Within a few minutes, a black, tubular aircraft appeared overhead, a news drone of some kind, shining a harsh, white spotlight on the whale, then on Gemma and the girls, and soon a few more headlights were making their way down Nearer Lane. Local reporters monitoring police-band radios wanted to be the first on the ground.

Gemma grabbed the girls. “Let's go, girls, the police will be able to handle this.”

“We can't just leave,” Franny said. “What about the whale?”

“Well, what are
we
going to do—”

“Holy shit!” both officers shouted almost at once.
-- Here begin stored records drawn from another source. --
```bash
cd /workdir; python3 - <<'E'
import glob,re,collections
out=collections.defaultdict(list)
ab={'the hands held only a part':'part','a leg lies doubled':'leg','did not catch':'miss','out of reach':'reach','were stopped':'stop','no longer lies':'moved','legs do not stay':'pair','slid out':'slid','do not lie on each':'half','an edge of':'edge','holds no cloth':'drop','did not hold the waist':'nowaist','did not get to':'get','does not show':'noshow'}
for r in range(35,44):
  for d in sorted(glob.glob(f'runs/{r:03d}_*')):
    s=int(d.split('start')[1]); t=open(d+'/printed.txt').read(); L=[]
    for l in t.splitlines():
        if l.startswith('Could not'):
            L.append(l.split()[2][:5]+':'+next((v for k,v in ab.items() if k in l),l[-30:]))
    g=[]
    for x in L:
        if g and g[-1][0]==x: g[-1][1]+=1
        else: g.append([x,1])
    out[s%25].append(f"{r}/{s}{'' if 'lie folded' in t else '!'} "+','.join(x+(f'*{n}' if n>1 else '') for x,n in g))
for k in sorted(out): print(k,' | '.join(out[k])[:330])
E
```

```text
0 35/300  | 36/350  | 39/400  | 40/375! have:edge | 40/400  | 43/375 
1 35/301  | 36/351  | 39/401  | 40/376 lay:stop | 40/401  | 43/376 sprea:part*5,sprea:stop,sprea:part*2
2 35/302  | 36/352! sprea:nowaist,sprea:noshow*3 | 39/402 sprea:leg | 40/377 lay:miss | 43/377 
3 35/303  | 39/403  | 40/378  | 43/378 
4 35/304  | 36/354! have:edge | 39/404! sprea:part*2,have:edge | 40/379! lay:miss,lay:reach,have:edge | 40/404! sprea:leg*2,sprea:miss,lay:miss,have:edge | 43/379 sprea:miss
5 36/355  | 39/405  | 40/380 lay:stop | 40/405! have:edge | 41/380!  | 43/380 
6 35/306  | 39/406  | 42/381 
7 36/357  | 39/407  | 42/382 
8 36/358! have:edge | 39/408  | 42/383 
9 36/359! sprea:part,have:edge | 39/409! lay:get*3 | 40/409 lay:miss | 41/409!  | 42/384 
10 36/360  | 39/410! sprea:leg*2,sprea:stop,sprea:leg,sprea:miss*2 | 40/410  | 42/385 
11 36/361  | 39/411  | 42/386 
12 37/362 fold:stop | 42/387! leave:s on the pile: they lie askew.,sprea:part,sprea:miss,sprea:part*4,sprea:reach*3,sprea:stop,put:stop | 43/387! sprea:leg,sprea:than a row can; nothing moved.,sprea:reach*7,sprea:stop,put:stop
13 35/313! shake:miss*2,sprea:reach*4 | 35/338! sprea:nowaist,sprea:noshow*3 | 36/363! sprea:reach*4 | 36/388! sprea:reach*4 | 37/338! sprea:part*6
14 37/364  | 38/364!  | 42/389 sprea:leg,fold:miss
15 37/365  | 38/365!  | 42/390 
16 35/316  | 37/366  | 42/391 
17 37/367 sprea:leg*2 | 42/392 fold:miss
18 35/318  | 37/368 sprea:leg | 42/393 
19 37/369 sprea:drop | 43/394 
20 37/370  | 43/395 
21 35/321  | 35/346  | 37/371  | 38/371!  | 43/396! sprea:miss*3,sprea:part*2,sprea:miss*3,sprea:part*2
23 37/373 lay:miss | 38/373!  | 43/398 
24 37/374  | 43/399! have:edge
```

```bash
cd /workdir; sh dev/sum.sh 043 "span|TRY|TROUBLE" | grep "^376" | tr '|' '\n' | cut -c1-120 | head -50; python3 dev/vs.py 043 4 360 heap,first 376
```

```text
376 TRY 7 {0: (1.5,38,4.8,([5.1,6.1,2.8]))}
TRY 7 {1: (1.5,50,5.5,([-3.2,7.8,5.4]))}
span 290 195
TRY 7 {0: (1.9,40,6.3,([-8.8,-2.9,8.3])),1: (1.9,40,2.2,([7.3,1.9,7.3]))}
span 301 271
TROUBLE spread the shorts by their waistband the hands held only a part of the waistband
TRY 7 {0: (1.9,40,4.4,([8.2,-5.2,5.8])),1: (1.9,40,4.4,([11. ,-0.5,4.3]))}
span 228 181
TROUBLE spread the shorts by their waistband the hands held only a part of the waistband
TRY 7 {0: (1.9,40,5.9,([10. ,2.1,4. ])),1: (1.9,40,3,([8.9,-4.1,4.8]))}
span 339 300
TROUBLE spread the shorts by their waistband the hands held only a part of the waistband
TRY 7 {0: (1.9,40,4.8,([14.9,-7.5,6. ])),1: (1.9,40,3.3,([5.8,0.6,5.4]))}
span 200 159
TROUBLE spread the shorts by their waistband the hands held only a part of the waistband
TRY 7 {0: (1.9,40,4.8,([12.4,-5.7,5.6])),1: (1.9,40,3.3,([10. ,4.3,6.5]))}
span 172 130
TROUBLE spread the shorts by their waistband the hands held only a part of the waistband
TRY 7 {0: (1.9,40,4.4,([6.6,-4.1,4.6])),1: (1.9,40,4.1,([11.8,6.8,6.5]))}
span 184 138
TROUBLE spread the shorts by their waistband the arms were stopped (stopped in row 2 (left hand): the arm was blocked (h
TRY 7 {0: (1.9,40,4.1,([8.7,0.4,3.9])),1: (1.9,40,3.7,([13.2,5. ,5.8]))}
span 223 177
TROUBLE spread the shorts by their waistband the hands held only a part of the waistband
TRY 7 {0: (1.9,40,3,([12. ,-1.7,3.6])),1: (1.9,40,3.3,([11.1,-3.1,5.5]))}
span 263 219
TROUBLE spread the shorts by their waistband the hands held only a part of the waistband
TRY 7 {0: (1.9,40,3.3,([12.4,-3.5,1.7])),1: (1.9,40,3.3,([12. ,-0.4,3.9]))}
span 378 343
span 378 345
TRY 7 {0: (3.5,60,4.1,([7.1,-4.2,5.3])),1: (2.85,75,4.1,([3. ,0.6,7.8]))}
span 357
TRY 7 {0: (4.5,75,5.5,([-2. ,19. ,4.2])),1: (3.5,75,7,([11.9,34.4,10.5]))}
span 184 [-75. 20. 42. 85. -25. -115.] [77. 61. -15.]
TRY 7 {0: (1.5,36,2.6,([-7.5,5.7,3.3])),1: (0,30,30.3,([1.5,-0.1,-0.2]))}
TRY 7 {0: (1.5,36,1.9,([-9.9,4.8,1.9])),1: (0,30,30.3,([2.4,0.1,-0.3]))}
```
The drone's searchlight had swung out to the waves, where it illuminated a black mass that was bobbing there, a vast, undulating dark wall rising from the shallow water, its shape apparent by the black absence of stars and clouds. It was a second whale, heading onshore, seemingly riding the tiny breakers in an attempt to beach itself.

Gemma grabbed the girls and pulled them up the beach, behind the first whale. She wanted to run but Ginny and Franny held her hands. They had both started crying.

“Why is this happening?” Ginny said.

For some reason, one of the cops, the Asian, ran down toward the water and began waving his arms, as if the whale were a truck attempting to park illegally. With the next set of waves, the Leviathan bobbed up for an instant and then lunged forward, wiggling once against the sand, making the sound of boots on gravel. The cop turned around and ran away from the water, stumbling and falling into the sand and then scrambling on all fours to get away from the whale.

It felt like an invasion, Gemma thought, an army of monsters storming the beach. The second one was not as large as the first but shared the same flattish front end, the rough skin halfway down. The tide must have gone out since the first whale beached itself because the second whale stopped about half a body length from the first.

Coming from up the beach Gemma could hear the shouts of more folks running down toward them. The white spotlight now caught parts of both whales at the edge of its illuminated circle.

“We're going to have to cordon off the area,” the Asian cop said, standing up and brushing sand from his trouser legs.

“What do they want?” Gemma asked.

The cop looked at her. “Who knows what a fish is thinking.”

“They're not fish,” Franny and Ginny both said simultaneously. “They're mammals.”

A small crowd had gathered, reporters, more cops, a few housekeepers who had come out to see what was causing the commotion, and even the occasional owner out for an off-season weekend.

“Gemma?” a familiar woman's voice called out to her.